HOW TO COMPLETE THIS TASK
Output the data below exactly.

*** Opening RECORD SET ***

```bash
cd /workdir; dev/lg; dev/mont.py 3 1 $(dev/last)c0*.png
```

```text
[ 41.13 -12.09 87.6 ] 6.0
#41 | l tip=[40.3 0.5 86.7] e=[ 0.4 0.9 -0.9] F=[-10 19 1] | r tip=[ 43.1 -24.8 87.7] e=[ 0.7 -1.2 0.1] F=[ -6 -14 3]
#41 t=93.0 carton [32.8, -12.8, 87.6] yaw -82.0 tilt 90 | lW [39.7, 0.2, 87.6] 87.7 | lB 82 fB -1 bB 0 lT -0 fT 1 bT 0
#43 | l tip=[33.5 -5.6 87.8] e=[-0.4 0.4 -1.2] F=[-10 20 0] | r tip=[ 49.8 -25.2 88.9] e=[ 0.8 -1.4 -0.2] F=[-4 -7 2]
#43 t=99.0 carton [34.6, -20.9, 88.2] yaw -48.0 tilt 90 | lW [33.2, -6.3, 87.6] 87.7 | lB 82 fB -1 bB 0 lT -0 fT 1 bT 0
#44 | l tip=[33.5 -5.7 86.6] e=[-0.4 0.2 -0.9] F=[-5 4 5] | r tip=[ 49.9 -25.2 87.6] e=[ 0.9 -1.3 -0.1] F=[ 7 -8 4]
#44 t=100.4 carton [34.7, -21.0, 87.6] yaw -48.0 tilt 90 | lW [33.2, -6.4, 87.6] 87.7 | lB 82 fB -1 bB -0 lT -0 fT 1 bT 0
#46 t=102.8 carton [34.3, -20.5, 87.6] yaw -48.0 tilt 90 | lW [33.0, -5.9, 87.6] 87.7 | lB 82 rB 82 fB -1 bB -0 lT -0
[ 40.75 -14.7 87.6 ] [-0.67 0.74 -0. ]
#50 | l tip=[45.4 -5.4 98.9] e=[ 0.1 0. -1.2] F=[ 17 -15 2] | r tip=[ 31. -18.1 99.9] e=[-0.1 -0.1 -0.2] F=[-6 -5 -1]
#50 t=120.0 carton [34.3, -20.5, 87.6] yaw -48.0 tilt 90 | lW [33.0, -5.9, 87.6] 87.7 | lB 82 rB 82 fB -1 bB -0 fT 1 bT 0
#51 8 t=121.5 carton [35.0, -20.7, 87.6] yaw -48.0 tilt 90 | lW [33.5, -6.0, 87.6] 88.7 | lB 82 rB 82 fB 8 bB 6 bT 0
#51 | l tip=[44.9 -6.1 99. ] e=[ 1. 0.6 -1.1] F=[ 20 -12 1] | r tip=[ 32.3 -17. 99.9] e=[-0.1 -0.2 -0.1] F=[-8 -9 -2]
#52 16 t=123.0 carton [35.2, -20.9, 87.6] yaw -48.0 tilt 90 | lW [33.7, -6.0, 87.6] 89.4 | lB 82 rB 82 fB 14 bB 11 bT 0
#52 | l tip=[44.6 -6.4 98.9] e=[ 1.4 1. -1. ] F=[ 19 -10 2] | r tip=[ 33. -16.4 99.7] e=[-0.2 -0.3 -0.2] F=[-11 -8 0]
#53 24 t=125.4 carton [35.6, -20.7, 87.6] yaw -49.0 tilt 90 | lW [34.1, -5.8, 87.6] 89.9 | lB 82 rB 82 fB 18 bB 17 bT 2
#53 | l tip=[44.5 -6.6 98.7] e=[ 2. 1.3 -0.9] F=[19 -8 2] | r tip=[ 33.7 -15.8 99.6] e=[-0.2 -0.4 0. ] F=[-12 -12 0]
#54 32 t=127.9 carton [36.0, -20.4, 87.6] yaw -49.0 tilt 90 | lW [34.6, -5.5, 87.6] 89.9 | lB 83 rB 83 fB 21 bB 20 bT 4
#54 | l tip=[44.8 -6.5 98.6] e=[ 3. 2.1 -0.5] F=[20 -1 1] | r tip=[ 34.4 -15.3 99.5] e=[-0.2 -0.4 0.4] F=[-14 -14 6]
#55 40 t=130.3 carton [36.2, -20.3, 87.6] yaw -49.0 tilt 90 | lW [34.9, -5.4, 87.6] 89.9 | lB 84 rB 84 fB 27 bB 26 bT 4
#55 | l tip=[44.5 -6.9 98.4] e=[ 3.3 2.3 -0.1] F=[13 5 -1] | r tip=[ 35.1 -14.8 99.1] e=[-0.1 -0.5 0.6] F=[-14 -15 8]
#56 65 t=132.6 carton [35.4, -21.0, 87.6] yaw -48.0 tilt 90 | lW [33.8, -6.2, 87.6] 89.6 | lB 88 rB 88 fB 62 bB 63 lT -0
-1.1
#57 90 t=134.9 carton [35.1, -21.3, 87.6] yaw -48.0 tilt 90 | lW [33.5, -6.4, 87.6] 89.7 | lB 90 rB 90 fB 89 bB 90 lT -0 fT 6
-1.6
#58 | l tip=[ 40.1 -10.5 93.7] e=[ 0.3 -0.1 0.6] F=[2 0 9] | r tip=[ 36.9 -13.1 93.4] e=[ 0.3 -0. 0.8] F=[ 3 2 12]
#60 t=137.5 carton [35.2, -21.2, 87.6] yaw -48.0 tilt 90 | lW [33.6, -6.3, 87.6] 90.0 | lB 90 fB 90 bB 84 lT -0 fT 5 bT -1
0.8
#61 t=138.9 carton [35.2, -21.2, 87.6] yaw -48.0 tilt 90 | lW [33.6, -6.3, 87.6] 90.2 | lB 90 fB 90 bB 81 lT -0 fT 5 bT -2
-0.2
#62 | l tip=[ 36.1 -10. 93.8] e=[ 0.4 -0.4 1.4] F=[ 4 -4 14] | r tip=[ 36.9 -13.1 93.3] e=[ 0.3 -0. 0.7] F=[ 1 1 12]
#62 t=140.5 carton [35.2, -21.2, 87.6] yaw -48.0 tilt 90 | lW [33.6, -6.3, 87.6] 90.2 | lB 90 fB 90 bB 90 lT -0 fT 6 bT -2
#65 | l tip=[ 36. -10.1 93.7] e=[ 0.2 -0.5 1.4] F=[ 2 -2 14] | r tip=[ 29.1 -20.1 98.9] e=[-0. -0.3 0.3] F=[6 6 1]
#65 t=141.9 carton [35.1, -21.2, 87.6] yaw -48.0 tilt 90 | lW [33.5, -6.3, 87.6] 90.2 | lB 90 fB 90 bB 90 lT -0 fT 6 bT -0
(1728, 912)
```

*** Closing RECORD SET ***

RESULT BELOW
```bash
cd /workdir; dev/lg; dev/mont.py 3 1 $(dev/last)c0*.png
```

```text
[ 41.13 -12.09 87.6 ] 6.0
#41 | l tip=[40.3 0.5 86.7] e=[ 0.4 0.9 -0.9] F=[-10 19 1] | r tip=[ 43.1 -24.8 87.7] e=[ 0.7 -1.2 0.1] F=[ -6 -14 3]
#41 t=93.0 carton [32.8, -12.8, 87.6] yaw -82.0 tilt 90 | lW [39.7, 0.2, 87.6] 87.7 | lB 82 fB -1 bB 0 lT -0 fT 1 bT 0
#43 | l tip=[33.5 -5.6 87.8] e=[-0.4 0.4 -1.2] F=[-10 20 0] | r tip=[ 49.8 -25.2 88.9] e=[ 0.8 -1.4 -0.2] F=[-4 -7 2]
#43 t=99.0 carton [34.6, -20.9, 88.2] yaw -48.0 tilt 90 | lW [33.2, -6.3, 87.6] 87.7 | lB 82 fB -1 bB 0 lT -0 fT 1 bT 0
#44 | l tip=[33.5 -5.7 86.6] e=[-0.4 0.2 -0.9] F=[-5 4 5] | r tip=[ 49.9 -25.2 87.6] e=[ 0.9 -1.3 -0.1] F=[ 7 -8 4]
#44 t=100.4 carton [34.7, -21.0, 87.6] yaw -48.0 tilt 90 | lW [33.2, -6.4, 87.6] 87.7 | lB 82 fB -1 bB -0 lT -0 fT 1 bT 0
#46 t=102.8 carton [34.3, -20.5, 87.6] yaw -48.0 tilt 90 | lW [33.0, -5.9, 87.6] 87.7 | lB 82 rB 82 fB -1 bB -0 lT -0
[ 40.75 -14.7 87.6 ] [-0.67 0.74 -0. ]
#50 | l tip=[45.4 -5.4 98.9] e=[ 0.1 0. -1.2] F=[ 17 -15 2] | r tip=[ 31. -18.1 99.9] e=[-0.1 -0.1 -0.2] F=[-6 -5 -1]
#50 t=120.0 carton [34.3, -20.5, 87.6] yaw -48.0 tilt 90 | lW [33.0, -5.9, 87.6] 87.7 | lB 82 rB 82 fB -1 bB -0 fT 1 bT 0
#51 8 t=121.5 carton [35.0, -20.7, 87.6] yaw -48.0 tilt 90 | lW [33.5, -6.0, 87.6] 88.7 | lB 82 rB 82 fB 8 bB 6 bT 0
#51 | l tip=[44.9 -6.1 99. ] e=[ 1. 0.6 -1.1] F=[ 20 -12 1] | r tip=[ 32.3 -17. 99.9] e=[-0.1 -0.2 -0.1] F=[-8 -9 -2]
#52 16 t=123.0 carton [35.2, -20.9, 87.6] yaw -48.0 tilt 90 | lW [33.7, -6.0, 87.6] 89.4 | lB 82 rB 82 fB 14 bB 11 bT 0
#52 | l tip=[44.6 -6.4 98.9] e=[ 1.4 1. -1. ] F=[ 19 -10 2] | r tip=[ 33. -16.4 99.7] e=[-0.2 -0.3 -0.2] F=[-11 -8 0]
#53 24 t=125.4 carton [35.6, -20.7, 87.6] yaw -49.0 tilt 90 | lW [34.1, -5.8, 87.6] 89.9 | lB 82 rB 82 fB 18 bB 17 bT 2
#53 | l tip=[44.5 -6.6 98.7] e=[ 2. 1.3 -0.9] F=[19 -8 2] | r tip=[ 33.7 -15.8 99.6] e=[-0.2 -0.4 0. ] F=[-12 -12 0]
#54 32 t=127.9 carton [36.0, -20.4, 87.6] yaw -49.0 tilt 90 | lW [34.6, -5.5, 87.6] 89.9 | lB 83 rB 83 fB 21 bB 20 bT 4
#54 | l tip=[44.8 -6.5 98.6] e=[ 3. 2.1 -0.5] F=[20 -1 1] | r tip=[ 34.4 -15.3 99.5] e=[-0.2 -0.4 0.4] F=[-14 -14 6]
#55 40 t=130.3 carton [36.2, -20.3, 87.6] yaw -49.0 tilt 90 | lW [34.9, -5.4, 87.6] 89.9 | lB 84 rB 84 fB 27 bB 26 bT 4
#55 | l tip=[44.5 -6.9 98.4] e=[ 3.3 2.3 -0.1] F=[13 5 -1] | r tip=[ 35.1 -14.8 99.1] e=[-0.1 -0.5 0.6] F=[-14 -15 8]
#56 65 t=132.6 carton [35.4, -21.0, 87.6] yaw -48.0 tilt 90 | lW [33.8, -6.2, 87.6] 89.6 | lB 88 rB 88 fB 62 bB 63 lT -0
-1.1
#57 90 t=134.9 carton [35.1, -21.3, 87.6] yaw -48.0 tilt 90 | lW [33.5, -6.4, 87.6] 89.7 | lB 90 rB 90 fB 89 bB 90 lT -0 fT 6
-1.6
#58 | l tip=[ 40.1 -10.5 93.7] e=[ 0.3 -0.1 0.6] F=[2 0 9] | r tip=[ 36.9 -13.1 93.4] e=[ 0.3 -0. 0.8] F=[ 3 2 12]
#60 t=137.5 carton [35.2, -21.2, 87.6] yaw -48.0 tilt 90 | lW [33.6, -6.3, 87.6] 90.0 | lB 90 fB 90 bB 84 lT -0 fT 5 bT -1
0.8
#61 t=138.9 carton [35.2, -21.2, 87.6] yaw -48.0 tilt 90 | lW [33.6, -6.3, 87.6] 90.2 | lB 90 fB 90 bB 81 lT -0 fT 5 bT -2
-0.2
#62 | l tip=[ 36.1 -10. 93.8] e=[ 0.4 -0.4 1.4] F=[ 4 -4 14] | r tip=[ 36.9 -13.1 93.3] e=[ 0.3 -0. 0.7] F=[ 1 1 12]
#62 t=140.5 carton [35.2, -21.2, 87.6] yaw -48.0 tilt 90 | lW [33.6, -6.3, 87.6] 90.2 | lB 90 fB 90 bB 90 lT -0 fT 6 bT -2
#65 | l tip=[ 36. -10.1 93.7] e=[ 0.2 -0.5 1.4] F=[ 2 -2 14] | r tip=[ 29.1 -20.1 98.9] e=[-0. -0.3 0.3] F=[6 6 1]
#65 t=141.9 carton [35.1, -21.2, 87.6] yaw -48.0 tilt 90 | lW [33.5, -6.3, 87.6] 90.2 | lB 90 fB 90 bB 90 lT -0 fT 6 bT -0
(1728, 912)
```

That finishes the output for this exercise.